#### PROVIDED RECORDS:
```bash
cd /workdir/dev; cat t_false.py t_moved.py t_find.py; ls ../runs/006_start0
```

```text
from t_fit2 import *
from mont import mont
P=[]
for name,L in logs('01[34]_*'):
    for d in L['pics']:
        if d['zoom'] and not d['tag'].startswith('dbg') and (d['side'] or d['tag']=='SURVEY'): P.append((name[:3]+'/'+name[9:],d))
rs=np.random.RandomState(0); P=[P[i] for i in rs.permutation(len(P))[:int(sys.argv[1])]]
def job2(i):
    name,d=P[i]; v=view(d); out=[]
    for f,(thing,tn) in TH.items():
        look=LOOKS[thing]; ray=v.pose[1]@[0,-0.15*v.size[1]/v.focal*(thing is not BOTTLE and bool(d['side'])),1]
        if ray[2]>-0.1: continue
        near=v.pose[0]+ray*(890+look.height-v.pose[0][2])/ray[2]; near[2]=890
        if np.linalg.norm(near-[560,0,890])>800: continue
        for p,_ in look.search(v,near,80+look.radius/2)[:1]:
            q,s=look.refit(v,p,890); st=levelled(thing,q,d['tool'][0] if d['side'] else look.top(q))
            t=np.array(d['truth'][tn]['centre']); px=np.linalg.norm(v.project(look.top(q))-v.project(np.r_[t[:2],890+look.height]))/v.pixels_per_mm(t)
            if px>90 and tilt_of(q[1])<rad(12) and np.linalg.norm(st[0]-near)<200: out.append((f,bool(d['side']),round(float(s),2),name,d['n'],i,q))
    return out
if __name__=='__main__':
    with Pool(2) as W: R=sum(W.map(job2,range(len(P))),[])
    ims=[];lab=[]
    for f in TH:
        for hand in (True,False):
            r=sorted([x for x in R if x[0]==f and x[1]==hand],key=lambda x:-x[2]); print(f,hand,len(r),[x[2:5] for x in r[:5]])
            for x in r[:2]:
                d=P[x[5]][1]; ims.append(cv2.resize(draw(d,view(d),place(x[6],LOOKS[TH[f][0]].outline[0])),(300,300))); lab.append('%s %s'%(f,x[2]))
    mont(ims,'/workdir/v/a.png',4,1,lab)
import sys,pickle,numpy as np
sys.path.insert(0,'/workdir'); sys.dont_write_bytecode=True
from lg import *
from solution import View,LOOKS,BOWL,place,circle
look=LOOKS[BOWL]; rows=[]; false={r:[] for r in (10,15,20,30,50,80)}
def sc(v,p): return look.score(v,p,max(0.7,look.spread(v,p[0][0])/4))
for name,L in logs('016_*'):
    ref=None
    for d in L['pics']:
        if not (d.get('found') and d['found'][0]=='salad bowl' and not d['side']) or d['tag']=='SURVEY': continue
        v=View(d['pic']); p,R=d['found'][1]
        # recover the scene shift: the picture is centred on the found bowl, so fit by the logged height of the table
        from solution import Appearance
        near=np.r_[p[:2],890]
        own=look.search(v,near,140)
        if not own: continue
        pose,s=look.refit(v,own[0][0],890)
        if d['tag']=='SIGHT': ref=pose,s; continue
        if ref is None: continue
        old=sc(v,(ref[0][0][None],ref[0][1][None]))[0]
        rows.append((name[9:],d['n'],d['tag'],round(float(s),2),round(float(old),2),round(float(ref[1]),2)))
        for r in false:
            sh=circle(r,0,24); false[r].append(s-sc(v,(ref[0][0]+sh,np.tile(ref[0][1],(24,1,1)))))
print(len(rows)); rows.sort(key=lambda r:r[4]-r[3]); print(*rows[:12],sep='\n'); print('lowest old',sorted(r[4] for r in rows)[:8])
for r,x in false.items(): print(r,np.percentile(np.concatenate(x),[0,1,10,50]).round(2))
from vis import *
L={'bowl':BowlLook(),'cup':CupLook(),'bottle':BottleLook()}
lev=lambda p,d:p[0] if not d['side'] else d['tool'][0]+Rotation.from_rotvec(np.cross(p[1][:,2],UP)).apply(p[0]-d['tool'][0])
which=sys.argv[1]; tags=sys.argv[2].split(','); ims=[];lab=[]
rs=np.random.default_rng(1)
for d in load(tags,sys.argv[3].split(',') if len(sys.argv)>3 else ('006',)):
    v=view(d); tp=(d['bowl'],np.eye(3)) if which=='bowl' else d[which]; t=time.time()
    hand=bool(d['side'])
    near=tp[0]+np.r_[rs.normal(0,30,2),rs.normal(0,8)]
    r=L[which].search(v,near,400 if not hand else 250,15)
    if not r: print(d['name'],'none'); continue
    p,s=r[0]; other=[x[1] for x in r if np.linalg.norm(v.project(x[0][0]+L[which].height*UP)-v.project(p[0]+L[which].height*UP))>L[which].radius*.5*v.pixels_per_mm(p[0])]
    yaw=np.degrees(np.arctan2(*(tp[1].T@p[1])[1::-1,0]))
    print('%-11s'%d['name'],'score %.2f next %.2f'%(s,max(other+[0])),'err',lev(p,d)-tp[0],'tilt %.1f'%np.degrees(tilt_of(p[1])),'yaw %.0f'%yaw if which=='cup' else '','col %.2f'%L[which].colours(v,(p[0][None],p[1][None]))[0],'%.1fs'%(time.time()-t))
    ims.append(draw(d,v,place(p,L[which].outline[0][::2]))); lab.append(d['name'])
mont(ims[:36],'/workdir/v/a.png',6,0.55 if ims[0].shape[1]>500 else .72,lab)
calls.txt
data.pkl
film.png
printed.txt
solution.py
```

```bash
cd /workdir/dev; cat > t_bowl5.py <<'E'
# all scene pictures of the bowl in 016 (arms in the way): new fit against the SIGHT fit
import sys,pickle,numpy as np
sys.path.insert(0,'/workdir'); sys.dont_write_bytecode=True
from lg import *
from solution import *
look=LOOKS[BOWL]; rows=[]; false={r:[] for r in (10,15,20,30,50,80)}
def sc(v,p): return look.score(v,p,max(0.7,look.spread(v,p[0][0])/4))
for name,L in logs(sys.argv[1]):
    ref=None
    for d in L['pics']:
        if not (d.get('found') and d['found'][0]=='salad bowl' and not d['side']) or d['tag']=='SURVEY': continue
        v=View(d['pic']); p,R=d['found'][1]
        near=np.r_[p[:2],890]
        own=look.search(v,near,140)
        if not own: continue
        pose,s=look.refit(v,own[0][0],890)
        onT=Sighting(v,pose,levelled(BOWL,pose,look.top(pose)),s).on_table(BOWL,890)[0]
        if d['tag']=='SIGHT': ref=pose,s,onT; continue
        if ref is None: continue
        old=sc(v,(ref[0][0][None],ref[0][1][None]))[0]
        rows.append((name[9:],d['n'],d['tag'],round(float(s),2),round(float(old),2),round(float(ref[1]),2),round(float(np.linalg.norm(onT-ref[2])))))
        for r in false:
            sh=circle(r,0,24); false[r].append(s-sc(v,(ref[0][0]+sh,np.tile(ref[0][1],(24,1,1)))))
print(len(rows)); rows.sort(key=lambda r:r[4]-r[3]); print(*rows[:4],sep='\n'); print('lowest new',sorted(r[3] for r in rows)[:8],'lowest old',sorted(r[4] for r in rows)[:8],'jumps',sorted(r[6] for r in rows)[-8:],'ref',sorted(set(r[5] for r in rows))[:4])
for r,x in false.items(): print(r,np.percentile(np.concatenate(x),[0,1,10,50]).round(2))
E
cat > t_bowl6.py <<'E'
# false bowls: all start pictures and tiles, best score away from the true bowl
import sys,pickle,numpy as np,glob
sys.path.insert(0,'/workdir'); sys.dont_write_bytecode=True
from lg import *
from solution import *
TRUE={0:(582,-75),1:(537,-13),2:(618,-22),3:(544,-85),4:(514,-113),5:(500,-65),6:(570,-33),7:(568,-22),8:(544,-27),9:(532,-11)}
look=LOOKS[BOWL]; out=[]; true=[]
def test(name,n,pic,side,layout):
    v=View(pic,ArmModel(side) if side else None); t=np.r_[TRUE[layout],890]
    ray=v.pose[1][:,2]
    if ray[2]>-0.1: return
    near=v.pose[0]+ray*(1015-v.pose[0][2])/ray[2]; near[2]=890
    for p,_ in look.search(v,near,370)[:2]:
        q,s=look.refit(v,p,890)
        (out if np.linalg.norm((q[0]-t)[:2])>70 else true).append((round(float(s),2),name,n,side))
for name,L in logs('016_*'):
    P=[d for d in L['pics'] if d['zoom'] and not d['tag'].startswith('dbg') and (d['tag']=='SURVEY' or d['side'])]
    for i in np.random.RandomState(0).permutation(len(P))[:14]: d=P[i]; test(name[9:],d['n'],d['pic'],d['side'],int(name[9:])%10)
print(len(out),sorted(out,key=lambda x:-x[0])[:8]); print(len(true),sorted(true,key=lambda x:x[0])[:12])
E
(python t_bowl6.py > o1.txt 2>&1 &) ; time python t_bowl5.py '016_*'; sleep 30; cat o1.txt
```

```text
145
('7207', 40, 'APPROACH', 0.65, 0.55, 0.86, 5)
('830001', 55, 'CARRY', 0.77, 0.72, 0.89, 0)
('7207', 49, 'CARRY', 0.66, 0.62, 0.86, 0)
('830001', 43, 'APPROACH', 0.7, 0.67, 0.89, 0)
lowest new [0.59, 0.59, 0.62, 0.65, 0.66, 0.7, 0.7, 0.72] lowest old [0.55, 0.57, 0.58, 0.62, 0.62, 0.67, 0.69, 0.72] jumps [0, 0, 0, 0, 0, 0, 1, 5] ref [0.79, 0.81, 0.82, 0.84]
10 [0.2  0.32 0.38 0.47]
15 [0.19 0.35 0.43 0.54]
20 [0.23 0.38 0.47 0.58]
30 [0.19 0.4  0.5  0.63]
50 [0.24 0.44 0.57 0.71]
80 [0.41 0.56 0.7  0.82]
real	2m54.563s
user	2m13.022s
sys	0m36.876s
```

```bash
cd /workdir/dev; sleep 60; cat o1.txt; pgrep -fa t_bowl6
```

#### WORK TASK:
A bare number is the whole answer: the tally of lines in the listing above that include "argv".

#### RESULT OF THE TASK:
4